Astronaut Megan McArthur conducting technology demonstration with Astrobee flying robots aboard space station

NASA Launches Free Summer Challenges for Teens and Families

🤯 Mind Blown

NASA is offering free summer programs where teens can build projects with real space mission data, anyone can help track Martian clouds, and students can explore surprising career paths beyond astronauts. The programs run June through September and require only a phone or computer.

This summer, thousands of teens will get their hands on the same data NASA uses to explore Mars and the Moon, and you don't need a science degree to join them.

From June 1 through September 30, NASA is opening its digital doors with three major programs designed to turn curiosity into real-world skills. The Stardance Challenge invites students ages 13 to 18 to create anything they can imagine using actual data from the James Webb Space Telescope and Artemis missions.

Participants can build apps, circuit boards, simulations, or models while getting feedback from experts and competing for prizes. The challenge is a partnership between NASA and education nonprofit Hack Club, which will connect young creators with peer reviews and showcase opportunities.

But NASA's summer offerings aren't just for teens with coding skills. The agency is also inviting people of all ages to become citizen scientists by contributing to real research projects from their own homes.

Through Space Cloud Watch, volunteers can photograph and report noctilucent clouds, rare formations that glow during summer twilight at high latitudes. These "night-shining" clouds are changing, and scientists need help tracking them.

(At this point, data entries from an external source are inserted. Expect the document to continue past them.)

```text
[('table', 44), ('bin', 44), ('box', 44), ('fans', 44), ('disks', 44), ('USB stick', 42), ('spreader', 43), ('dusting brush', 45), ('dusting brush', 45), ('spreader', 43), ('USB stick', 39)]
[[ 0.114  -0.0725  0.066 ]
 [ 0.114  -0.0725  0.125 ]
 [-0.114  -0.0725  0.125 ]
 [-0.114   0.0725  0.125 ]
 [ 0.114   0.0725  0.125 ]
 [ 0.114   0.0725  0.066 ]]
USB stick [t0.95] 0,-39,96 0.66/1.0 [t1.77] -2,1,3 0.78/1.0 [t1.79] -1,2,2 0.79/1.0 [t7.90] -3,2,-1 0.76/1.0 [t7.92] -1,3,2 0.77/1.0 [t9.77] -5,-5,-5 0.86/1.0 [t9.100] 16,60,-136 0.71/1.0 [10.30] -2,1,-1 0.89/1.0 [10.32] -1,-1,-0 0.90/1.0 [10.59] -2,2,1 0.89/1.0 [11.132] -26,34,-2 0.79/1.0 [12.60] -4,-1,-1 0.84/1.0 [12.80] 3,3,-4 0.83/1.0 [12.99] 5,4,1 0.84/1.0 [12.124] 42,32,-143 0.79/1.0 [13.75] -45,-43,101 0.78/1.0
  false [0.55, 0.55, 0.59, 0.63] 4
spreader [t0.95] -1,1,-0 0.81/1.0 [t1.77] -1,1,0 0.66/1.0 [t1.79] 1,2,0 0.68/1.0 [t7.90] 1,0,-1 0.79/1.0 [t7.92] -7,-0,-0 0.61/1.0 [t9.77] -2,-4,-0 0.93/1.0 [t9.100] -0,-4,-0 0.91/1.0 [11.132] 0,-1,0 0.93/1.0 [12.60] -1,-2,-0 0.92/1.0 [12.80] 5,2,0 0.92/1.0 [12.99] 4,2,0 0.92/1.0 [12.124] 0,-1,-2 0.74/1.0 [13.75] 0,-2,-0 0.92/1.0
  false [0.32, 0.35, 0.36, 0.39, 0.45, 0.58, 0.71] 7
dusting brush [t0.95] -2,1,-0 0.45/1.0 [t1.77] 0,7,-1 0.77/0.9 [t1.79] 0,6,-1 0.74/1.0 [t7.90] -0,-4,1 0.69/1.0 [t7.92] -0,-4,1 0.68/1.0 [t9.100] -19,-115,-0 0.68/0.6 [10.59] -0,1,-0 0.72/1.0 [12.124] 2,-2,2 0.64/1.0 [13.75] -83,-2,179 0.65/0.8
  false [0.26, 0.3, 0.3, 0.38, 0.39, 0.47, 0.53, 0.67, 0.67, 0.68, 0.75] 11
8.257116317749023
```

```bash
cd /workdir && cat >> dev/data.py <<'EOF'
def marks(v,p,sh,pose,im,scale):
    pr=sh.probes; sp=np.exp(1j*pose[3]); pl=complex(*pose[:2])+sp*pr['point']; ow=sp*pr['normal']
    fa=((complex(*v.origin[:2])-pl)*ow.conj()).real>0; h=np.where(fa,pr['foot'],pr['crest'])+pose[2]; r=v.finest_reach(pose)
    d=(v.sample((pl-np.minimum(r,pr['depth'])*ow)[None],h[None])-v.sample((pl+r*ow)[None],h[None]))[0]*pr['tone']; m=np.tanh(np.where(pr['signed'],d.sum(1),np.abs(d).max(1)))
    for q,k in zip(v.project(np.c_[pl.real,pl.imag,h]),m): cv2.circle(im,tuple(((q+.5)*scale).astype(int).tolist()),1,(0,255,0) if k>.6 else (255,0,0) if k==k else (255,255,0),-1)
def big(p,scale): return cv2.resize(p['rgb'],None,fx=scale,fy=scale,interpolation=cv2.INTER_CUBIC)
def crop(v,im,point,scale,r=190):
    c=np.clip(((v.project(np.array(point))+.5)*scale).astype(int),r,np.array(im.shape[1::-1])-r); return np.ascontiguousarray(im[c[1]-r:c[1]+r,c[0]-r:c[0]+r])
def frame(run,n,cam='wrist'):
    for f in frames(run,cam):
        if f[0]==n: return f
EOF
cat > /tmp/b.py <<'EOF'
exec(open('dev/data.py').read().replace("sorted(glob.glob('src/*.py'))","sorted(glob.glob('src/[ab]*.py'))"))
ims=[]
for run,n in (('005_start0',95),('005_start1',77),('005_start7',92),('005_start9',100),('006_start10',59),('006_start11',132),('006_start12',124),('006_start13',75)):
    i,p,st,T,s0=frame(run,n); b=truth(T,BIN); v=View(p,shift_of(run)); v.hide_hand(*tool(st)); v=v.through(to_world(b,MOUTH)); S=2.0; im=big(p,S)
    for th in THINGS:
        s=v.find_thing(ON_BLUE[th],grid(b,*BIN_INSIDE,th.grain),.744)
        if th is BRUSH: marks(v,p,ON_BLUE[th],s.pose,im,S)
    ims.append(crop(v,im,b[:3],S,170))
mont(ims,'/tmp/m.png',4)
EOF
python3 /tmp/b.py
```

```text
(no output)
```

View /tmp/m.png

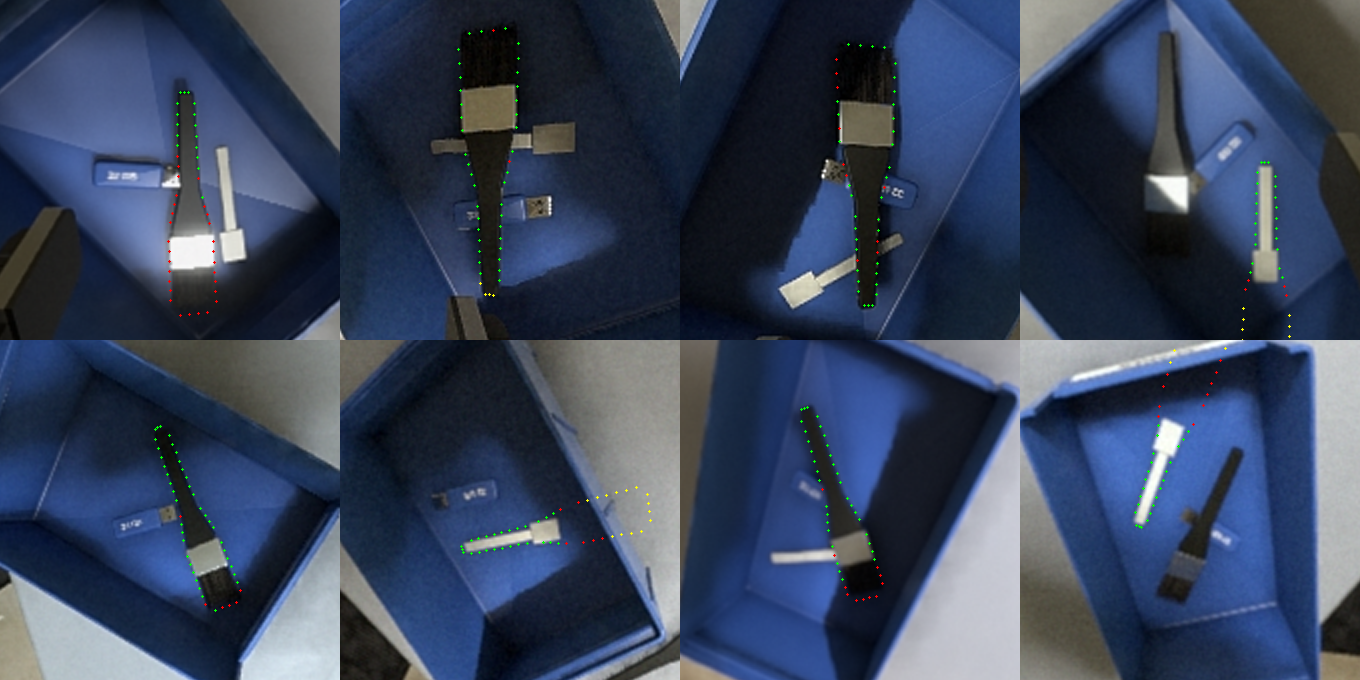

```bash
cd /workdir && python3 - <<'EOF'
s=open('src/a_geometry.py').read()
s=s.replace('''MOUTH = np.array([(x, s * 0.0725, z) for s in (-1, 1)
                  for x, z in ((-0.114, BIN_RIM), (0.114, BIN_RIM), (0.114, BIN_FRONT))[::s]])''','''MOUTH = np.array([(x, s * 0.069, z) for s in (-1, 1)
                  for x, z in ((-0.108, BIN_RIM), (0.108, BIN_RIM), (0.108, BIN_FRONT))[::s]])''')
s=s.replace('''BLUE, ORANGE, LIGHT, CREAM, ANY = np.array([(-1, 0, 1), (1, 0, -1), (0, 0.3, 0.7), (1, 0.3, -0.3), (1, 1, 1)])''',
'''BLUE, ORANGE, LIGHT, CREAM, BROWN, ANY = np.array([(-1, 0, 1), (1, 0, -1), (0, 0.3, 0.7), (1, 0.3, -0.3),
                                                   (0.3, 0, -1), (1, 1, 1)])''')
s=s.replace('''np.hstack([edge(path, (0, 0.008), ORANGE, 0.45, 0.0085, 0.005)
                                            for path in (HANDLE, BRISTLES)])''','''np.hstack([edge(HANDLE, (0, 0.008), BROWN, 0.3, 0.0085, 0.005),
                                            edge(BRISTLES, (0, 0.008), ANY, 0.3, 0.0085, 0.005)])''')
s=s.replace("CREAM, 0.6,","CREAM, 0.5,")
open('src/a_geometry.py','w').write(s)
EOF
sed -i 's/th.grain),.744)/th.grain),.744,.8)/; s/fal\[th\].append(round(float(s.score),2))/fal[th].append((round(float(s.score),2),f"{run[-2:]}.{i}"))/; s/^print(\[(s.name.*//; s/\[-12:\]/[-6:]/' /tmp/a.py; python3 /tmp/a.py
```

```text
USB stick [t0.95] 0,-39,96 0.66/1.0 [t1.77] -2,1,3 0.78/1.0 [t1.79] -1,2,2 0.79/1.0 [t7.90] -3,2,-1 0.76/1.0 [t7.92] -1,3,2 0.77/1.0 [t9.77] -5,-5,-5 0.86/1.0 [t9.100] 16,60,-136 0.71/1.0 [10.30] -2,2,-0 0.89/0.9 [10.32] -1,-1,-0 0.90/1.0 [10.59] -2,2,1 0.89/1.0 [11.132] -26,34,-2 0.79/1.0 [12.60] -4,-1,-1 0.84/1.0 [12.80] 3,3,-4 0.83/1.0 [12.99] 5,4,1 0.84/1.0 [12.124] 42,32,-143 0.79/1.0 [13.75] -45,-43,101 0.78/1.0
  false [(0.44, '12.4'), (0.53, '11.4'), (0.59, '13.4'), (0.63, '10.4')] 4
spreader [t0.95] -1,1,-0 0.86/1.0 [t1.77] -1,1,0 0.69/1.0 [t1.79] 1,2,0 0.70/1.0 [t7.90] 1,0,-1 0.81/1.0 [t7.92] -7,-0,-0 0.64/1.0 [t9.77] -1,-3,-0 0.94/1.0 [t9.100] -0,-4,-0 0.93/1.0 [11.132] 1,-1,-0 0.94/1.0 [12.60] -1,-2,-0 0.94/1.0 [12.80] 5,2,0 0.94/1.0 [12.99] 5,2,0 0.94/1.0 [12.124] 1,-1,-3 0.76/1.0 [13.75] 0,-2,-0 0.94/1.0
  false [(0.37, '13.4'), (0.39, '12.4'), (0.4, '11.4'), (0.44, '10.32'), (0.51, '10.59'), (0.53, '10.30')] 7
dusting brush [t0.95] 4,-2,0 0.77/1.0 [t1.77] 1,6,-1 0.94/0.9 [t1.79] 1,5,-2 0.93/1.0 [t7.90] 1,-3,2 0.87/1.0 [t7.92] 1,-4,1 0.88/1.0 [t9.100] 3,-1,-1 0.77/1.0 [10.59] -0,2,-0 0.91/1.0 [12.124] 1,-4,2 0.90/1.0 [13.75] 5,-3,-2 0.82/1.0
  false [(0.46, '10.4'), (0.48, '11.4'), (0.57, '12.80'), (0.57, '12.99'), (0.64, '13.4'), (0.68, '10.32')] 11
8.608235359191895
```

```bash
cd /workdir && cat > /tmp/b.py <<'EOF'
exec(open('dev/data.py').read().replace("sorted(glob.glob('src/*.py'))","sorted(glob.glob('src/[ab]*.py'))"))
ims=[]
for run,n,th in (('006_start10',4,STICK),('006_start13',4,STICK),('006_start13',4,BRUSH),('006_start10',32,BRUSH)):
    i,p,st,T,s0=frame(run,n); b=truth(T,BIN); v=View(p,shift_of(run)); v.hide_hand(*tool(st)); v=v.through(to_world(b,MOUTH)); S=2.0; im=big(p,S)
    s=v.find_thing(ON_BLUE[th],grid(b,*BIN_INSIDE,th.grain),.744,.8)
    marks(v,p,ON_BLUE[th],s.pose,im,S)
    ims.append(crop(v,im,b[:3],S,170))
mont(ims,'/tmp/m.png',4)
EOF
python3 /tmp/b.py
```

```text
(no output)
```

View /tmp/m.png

NASA Launches Free Summer Challenges for Teens and Families

Cloudspotting on Mars takes the experience to another planet entirely. Participants review actual NASA images to identify clouds above the Red Planet, helping researchers understand Martian weather patterns.

For students wondering whether space careers are only for astronauts, NASA is hosting virtual events that reveal the surprisingly diverse workforce behind every mission. On June 2, a Career Technical Education Day will showcase robotics, AI, and skilled technical roles at Goddard Space Flight Center.

A June 11 session will introduce aircraft mechanics and technicians who keep NASA's flight programs running. Both events offer direct access to NASA professionals and the chance to ask questions about real career paths.

The Ripple Effect

What makes these programs special isn't just the free access to world-class data and expertise. It's that NASA is meeting people where they are, whether that's a teen tinkering with electronics in their bedroom or a family watching clouds from their backyard.

By opening its research to anyone with curiosity and an internet connection, NASA is building the next generation of problem-solvers while advancing real science today. Every cloud report helps scientists track climate patterns, and every student project could spark the innovation that powers tomorrow's missions.

The programs require no special equipment beyond a phone or computer, and participants can join on their own schedule from anywhere.

Summer just became the season when looking up at the sky could mean contributing to humanity's understanding of two planets at once.